The Spanish Society of Medical Oncology (SEOM) estimates that one in three women and one in two men will have a tumor throughout their lifetime. “Since the likelihood of cancer in the community is very high, our main goal is to bring diagnosis to localized stages where we can be confident of curing the disease,” Peinado elaborates.

This “Oncology Center” has two types of ultra-early testing certified by the European Commission. The first is unitumoral, that is, it identifies a type of cancer. “We are currently able to prevent colorectal cancer, breast cancer, bladder cancer, pancreatic cancer or leukemia,” says Peinado, who does not rule out expanding the number of models to analyze other tumors in the future.

Multitumor test

The “revolution,” according to the oncologist, occurred with the multitumor test. “It is capable of detecting more than 70 types of tumors and their organs of origin.. There’s nothing like it in the entire healthcare industry,” says Peinado. “The fact that with a blood test we can detect almost any tumor at the earliest stages breaks all the patterns we have today.” It is intended for healthy people over 50 years of age, for women when identifying gynecological tumors (breast, ovarian, endometrial and cervical) or for patients with diabetes, since it allows identifying the most common panel of tumors of this group.

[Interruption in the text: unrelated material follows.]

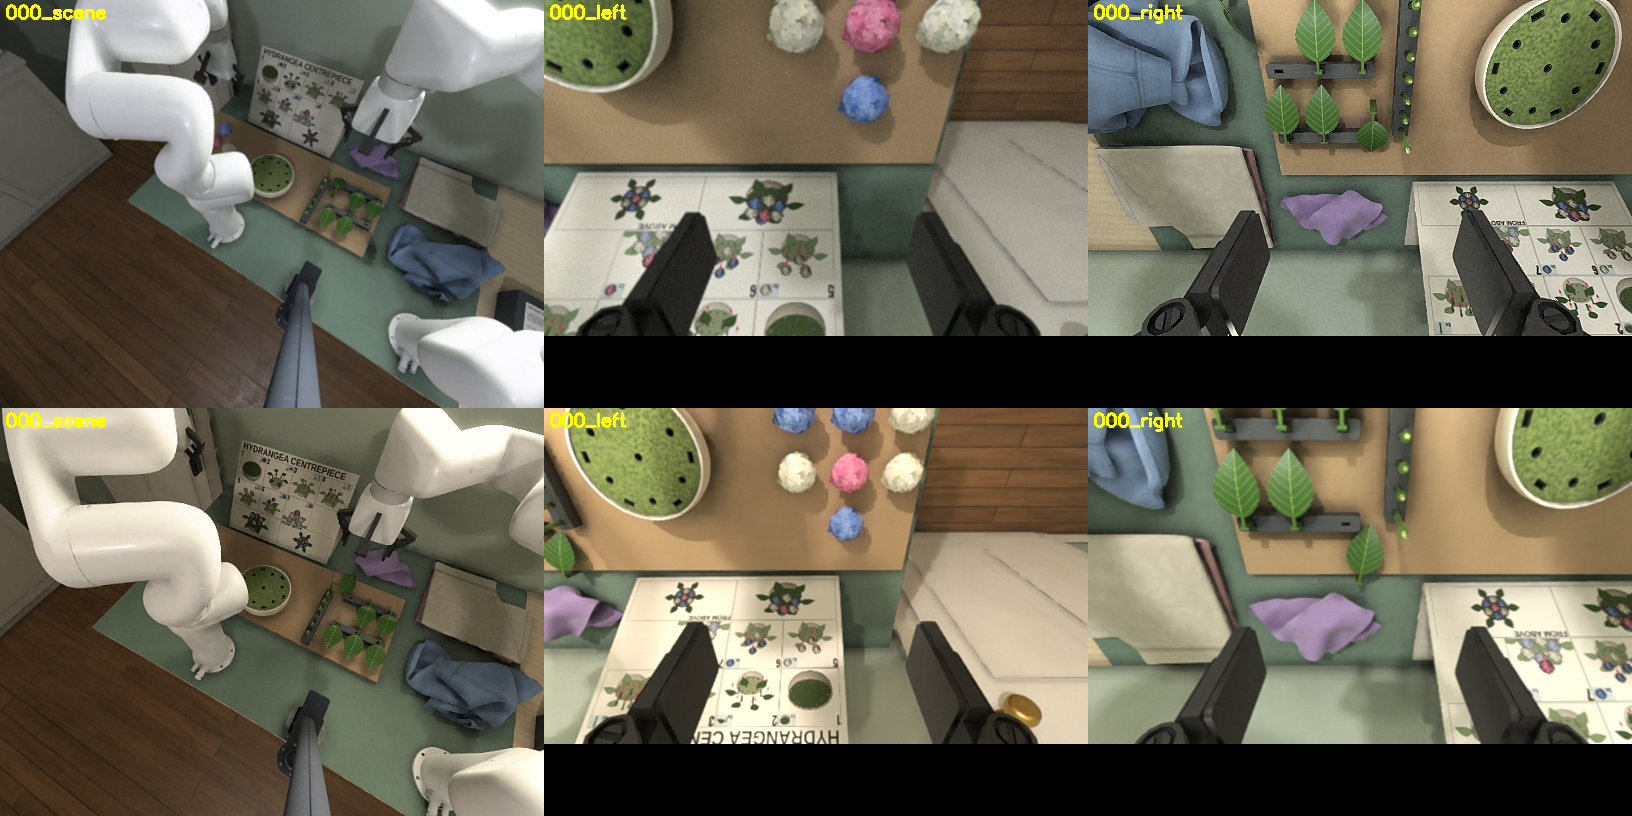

Blood samples from molecular diagnostic tests of patients


On the other hand, another task of this unit of CIOCC is to make accessible to people with some suspicious finds in classical tests there are other molecular tests that show whether the suspicion is unfounded. For example, for lung cancer, a test was developed for people whose CT scan shows a millimeter-sized single nodule in the lung that cannot determine whether it is malignant or benign.

“It’s a simple blood test, but it allows us to go where traditional tests haven’t gone before.”

Paloma’s hairstyle

Doctor and CIOCC Coordinator

Similarly, to detect prostate cancer in men who have prostate antigen levels between two and ten, a urine test is performed to determine whether a biopsy is appropriate based on the likelihood of high-grade prostate cancer. Also for people with a suspicious thyroid nodule to detect thyroid cancer. “We want to avoid unnecessary tests and biopsies. We strive to be accurate when making a diagnosis so that the patient is not left in doubt about the state of his health,” explains Peinado.

Individual follow-up plan

Another function they are responsible for in the department is to offer patients a unique and personalized follow-up plan for each disease and each person. “Today, screening programs are general, the same for everyone, but not all patients need the same thing,” the doctor complains. The CIOCC reviews your screening history, family history, genetic risk, and your personal needs. “Based on all this information, we perform a comprehensive analysis and create a specific follow-up plan for the patient.”

More than 400 patients have passed through their hands and undergo constant examination. People from all over Spain, because although the laboratory and equipment are located in Madrid, the device is available to users in other territories of the HM Hospitales health network, such as Barcelona, ​​La Coruña or Malaga.

Despite the hidden innovations in health care, the oncologist wants to make it clear that tests are not exclusive, and Peinado emphasizes that molecular diagnostic tests are not intended to, and cannot yet, replace traditional tests. “This is a tool that complements and improves them, refines the diagnosis and really achieves what traditional tests have not been able to achieve until now.”